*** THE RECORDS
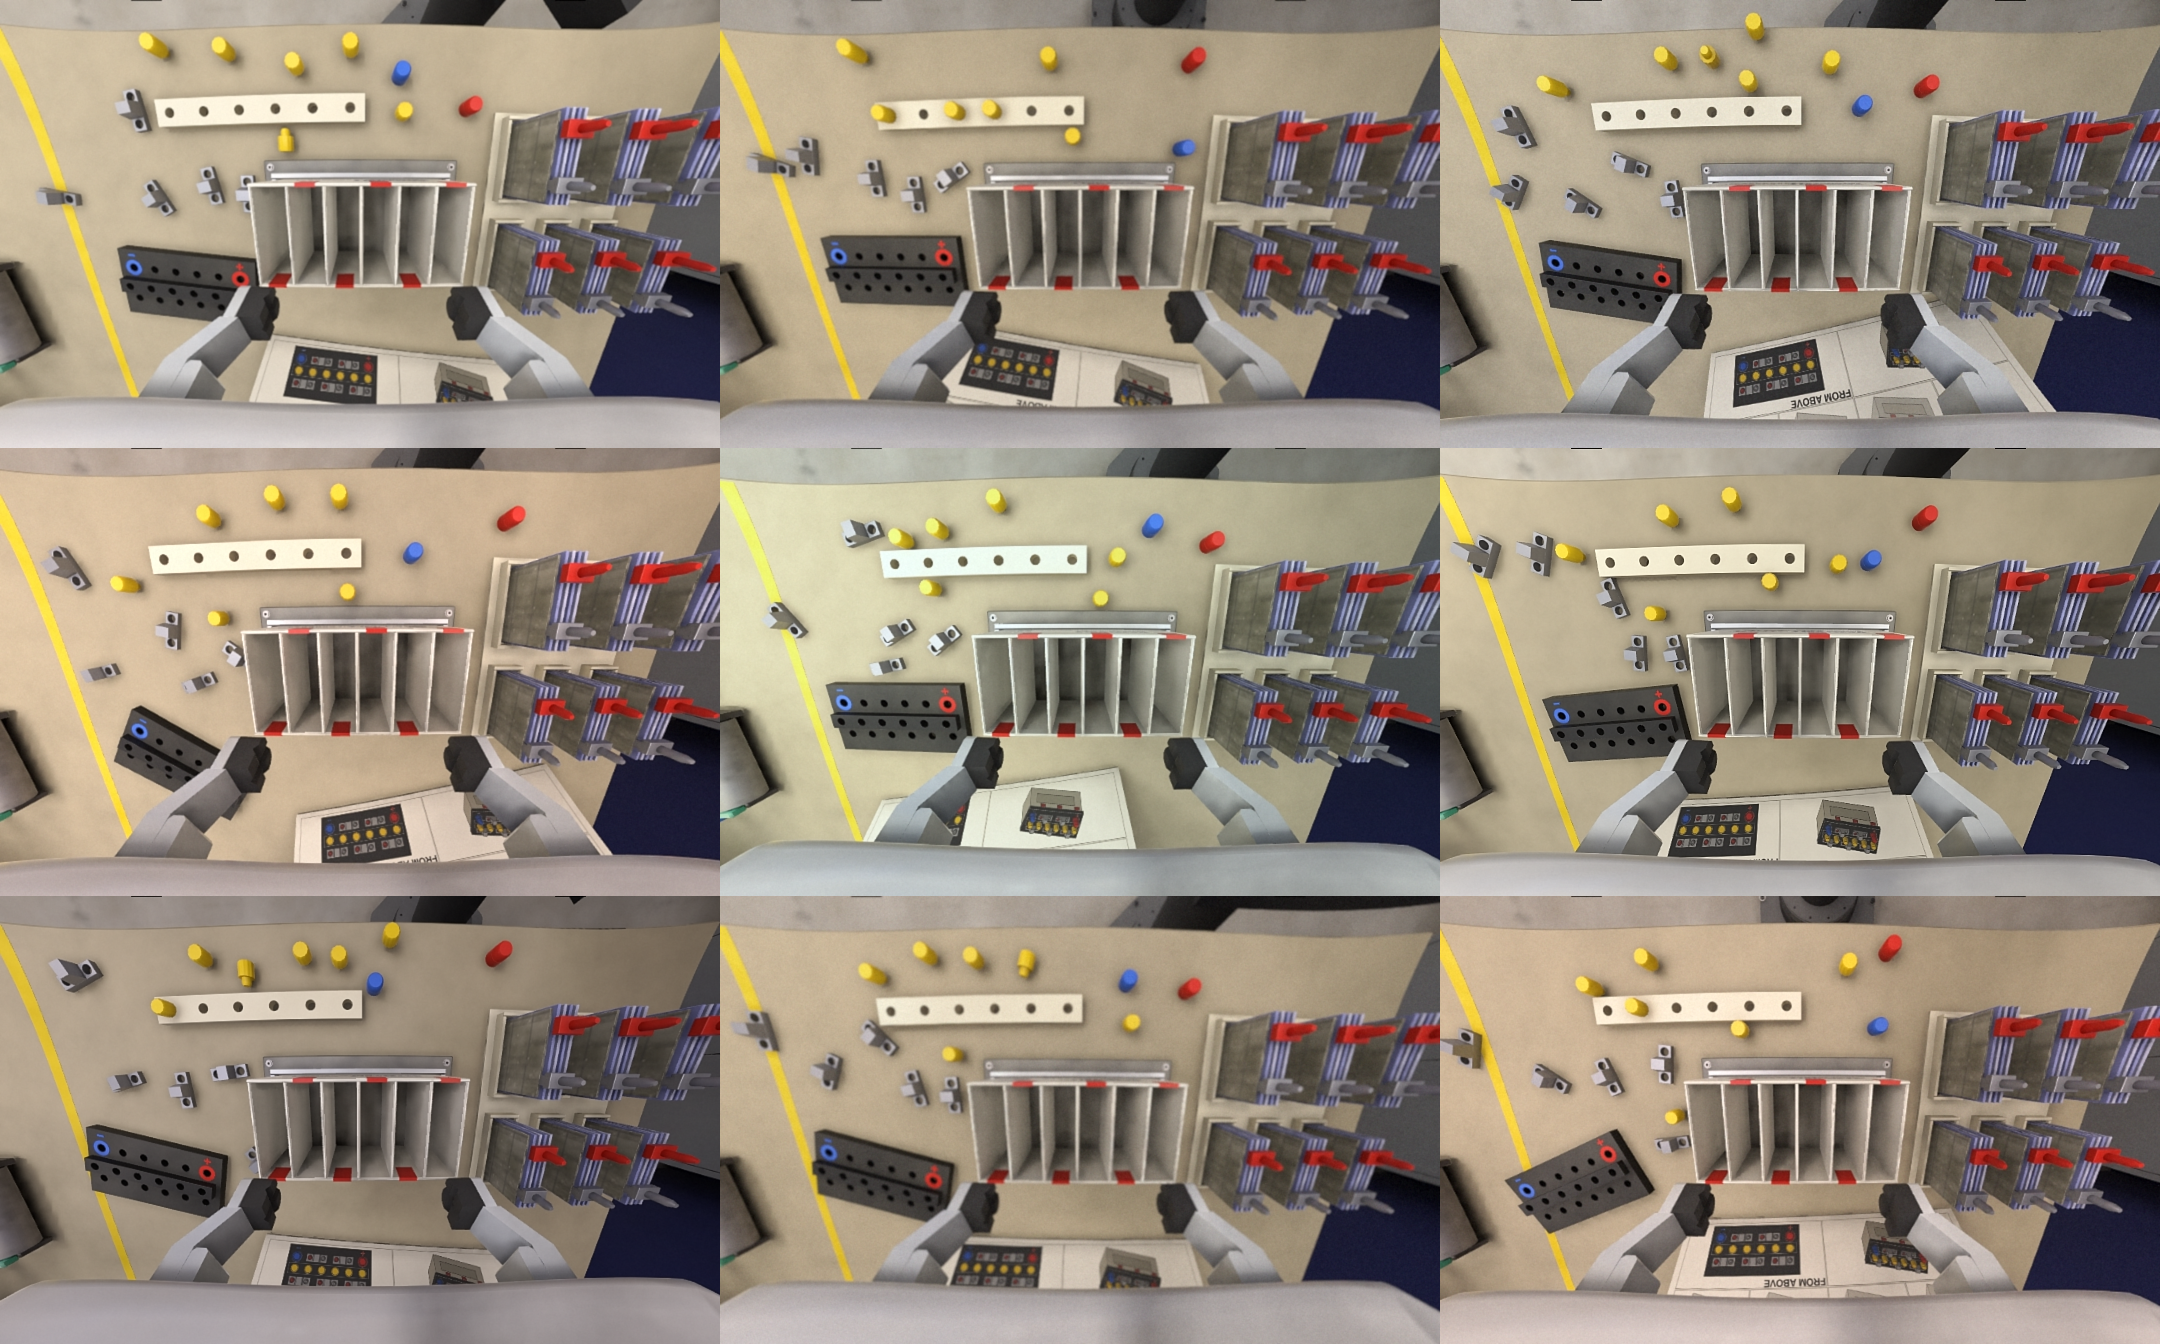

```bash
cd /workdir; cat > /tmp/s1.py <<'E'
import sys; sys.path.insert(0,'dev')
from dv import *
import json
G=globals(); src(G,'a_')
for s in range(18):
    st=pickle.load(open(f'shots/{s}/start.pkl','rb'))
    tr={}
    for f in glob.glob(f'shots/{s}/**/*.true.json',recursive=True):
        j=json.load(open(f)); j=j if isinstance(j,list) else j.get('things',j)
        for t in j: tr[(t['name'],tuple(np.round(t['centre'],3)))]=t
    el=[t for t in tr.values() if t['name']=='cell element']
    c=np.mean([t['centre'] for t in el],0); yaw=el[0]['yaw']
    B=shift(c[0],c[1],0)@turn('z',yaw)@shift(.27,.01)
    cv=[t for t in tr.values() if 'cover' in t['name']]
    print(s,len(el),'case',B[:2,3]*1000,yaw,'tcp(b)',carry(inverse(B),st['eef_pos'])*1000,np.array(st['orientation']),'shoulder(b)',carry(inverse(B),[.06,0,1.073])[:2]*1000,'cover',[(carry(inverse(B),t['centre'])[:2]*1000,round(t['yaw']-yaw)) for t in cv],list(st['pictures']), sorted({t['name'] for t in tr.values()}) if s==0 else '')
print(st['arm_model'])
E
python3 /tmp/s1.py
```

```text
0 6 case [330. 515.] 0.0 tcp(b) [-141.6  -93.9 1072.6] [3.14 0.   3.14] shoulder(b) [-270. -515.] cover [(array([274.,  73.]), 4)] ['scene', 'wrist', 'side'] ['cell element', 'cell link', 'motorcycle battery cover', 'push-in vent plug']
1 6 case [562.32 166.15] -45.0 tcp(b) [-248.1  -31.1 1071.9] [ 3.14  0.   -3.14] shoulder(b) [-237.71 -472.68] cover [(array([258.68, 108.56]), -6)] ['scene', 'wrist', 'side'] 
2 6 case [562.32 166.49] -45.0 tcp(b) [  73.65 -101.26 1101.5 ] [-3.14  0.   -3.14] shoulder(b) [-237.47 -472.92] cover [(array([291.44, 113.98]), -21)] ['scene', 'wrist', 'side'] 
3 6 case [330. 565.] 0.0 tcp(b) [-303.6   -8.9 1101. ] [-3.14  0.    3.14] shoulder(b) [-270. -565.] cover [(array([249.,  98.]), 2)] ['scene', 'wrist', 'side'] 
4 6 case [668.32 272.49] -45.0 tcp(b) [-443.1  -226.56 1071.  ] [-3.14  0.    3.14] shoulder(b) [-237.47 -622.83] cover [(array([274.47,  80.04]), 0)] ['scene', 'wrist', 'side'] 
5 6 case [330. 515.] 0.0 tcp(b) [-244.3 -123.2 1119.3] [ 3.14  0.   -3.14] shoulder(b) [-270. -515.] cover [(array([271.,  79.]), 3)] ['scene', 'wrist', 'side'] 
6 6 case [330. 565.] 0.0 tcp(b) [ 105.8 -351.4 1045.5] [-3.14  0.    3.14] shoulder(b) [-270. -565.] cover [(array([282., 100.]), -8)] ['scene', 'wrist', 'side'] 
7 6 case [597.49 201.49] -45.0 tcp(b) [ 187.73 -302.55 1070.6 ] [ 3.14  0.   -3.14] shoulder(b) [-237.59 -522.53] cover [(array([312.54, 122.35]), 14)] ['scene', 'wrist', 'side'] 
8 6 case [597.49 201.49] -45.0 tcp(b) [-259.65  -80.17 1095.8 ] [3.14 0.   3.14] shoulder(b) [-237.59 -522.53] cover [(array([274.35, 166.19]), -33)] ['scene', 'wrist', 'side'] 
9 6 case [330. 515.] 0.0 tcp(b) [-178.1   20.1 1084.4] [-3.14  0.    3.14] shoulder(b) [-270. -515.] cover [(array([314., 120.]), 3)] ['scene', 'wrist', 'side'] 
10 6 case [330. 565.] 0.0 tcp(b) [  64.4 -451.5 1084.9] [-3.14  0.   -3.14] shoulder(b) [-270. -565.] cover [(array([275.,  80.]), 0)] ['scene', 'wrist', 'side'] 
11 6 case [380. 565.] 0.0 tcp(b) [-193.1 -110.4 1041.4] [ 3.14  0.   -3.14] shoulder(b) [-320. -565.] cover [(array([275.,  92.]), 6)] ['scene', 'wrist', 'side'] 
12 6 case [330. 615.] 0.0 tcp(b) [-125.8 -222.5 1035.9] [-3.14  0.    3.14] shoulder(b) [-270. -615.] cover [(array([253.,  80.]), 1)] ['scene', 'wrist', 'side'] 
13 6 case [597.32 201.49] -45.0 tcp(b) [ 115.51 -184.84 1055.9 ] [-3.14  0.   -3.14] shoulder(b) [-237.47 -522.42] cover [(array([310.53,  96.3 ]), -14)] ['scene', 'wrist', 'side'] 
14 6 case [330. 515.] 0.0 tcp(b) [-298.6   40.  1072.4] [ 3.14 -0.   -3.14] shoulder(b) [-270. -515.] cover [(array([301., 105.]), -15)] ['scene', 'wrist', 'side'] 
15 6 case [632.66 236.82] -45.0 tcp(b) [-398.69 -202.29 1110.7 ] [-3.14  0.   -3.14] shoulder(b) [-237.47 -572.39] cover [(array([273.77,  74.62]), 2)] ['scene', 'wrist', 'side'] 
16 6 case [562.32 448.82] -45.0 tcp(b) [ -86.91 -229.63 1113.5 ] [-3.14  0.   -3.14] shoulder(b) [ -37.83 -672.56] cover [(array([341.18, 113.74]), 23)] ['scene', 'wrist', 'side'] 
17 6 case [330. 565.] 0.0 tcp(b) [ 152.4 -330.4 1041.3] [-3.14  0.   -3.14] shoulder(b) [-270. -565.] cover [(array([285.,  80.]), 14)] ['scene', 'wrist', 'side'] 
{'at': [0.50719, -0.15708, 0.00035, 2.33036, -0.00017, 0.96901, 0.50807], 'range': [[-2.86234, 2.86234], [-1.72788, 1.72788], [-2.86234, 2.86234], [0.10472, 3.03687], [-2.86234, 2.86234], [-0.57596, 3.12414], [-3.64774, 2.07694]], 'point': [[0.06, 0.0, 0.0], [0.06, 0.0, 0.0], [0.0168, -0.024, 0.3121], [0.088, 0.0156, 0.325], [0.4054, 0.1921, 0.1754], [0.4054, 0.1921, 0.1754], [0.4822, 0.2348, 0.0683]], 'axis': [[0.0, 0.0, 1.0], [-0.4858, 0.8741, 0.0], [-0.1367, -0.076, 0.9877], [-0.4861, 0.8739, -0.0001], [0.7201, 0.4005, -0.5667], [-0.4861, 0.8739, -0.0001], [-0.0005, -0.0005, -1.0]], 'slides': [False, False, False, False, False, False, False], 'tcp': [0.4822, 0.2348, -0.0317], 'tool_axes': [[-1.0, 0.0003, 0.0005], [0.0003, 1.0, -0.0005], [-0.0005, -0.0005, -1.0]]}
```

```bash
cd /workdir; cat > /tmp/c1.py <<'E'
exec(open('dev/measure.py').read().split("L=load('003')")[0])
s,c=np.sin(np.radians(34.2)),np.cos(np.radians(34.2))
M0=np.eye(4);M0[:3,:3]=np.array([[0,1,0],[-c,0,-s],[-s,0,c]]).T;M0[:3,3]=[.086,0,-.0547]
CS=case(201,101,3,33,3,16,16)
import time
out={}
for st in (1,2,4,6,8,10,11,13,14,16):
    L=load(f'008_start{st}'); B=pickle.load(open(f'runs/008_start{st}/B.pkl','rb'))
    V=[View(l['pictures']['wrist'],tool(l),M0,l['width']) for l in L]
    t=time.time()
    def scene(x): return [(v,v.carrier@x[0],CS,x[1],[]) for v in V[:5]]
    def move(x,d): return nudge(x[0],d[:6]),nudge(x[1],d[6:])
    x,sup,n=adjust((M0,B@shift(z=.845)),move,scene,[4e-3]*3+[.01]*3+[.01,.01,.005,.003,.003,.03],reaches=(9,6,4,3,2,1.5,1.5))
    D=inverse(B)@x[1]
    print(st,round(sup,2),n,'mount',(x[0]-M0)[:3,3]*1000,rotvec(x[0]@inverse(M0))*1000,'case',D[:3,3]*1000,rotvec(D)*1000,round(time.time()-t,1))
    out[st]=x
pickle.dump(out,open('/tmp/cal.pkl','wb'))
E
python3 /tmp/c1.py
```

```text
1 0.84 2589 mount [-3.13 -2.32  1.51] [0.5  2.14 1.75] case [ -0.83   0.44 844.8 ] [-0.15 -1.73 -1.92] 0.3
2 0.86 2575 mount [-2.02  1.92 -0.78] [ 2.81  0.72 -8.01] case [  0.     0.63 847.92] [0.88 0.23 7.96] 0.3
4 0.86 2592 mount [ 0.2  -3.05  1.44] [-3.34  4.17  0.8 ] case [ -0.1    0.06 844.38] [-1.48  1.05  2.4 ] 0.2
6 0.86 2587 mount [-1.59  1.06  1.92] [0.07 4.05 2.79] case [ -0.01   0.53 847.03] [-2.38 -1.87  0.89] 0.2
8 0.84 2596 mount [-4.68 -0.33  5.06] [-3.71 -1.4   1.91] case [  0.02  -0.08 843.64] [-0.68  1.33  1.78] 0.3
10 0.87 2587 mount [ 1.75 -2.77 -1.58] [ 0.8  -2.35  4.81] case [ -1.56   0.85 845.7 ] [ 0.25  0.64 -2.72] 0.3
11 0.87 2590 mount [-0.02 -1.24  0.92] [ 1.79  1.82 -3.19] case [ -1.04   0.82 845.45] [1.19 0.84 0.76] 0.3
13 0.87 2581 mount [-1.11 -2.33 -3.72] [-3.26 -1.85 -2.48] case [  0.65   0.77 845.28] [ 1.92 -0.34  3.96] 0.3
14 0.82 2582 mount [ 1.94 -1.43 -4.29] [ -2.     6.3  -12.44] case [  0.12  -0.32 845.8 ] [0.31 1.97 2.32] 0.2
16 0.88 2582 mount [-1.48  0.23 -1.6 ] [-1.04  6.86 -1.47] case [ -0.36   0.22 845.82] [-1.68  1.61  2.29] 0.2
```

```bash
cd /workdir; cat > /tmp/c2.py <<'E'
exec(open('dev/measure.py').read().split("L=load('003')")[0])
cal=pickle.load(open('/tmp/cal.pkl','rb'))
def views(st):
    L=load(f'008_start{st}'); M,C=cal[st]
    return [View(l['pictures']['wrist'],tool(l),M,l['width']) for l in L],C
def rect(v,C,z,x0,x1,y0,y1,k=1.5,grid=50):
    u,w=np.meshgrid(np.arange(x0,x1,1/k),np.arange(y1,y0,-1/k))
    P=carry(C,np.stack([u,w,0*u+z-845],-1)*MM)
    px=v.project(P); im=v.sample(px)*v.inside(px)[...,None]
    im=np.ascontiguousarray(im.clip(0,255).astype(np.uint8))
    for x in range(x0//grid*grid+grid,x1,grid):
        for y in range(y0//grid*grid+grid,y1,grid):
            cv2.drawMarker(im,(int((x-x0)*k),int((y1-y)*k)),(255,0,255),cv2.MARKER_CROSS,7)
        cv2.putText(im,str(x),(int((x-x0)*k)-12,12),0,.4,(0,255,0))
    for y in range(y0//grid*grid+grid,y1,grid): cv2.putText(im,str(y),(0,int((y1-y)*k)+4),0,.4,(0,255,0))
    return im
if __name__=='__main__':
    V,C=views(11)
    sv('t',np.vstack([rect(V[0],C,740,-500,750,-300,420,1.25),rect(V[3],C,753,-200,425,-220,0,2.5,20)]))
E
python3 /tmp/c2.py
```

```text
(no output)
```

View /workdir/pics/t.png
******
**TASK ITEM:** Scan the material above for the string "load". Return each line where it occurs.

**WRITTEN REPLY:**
    st=pickle.load(open(f'shots/{s}/start.pkl','rb'))
        j=json.load(open(f)); j=j if isinstance(j,list) else j.get('things',j)
exec(open('dev/measure.py').read().split("L=load('003')")[0])
    L=load(f'008_start{st}'); B=pickle.load(open(f'runs/008_start{st}/B.pkl','rb'))
exec(open('dev/measure.py').read().split("L=load('003')")[0])
cal=pickle.load(open('/tmp/cal.pkl','rb'))
    L=load(f'008_start{st}'); M,C=cal[st]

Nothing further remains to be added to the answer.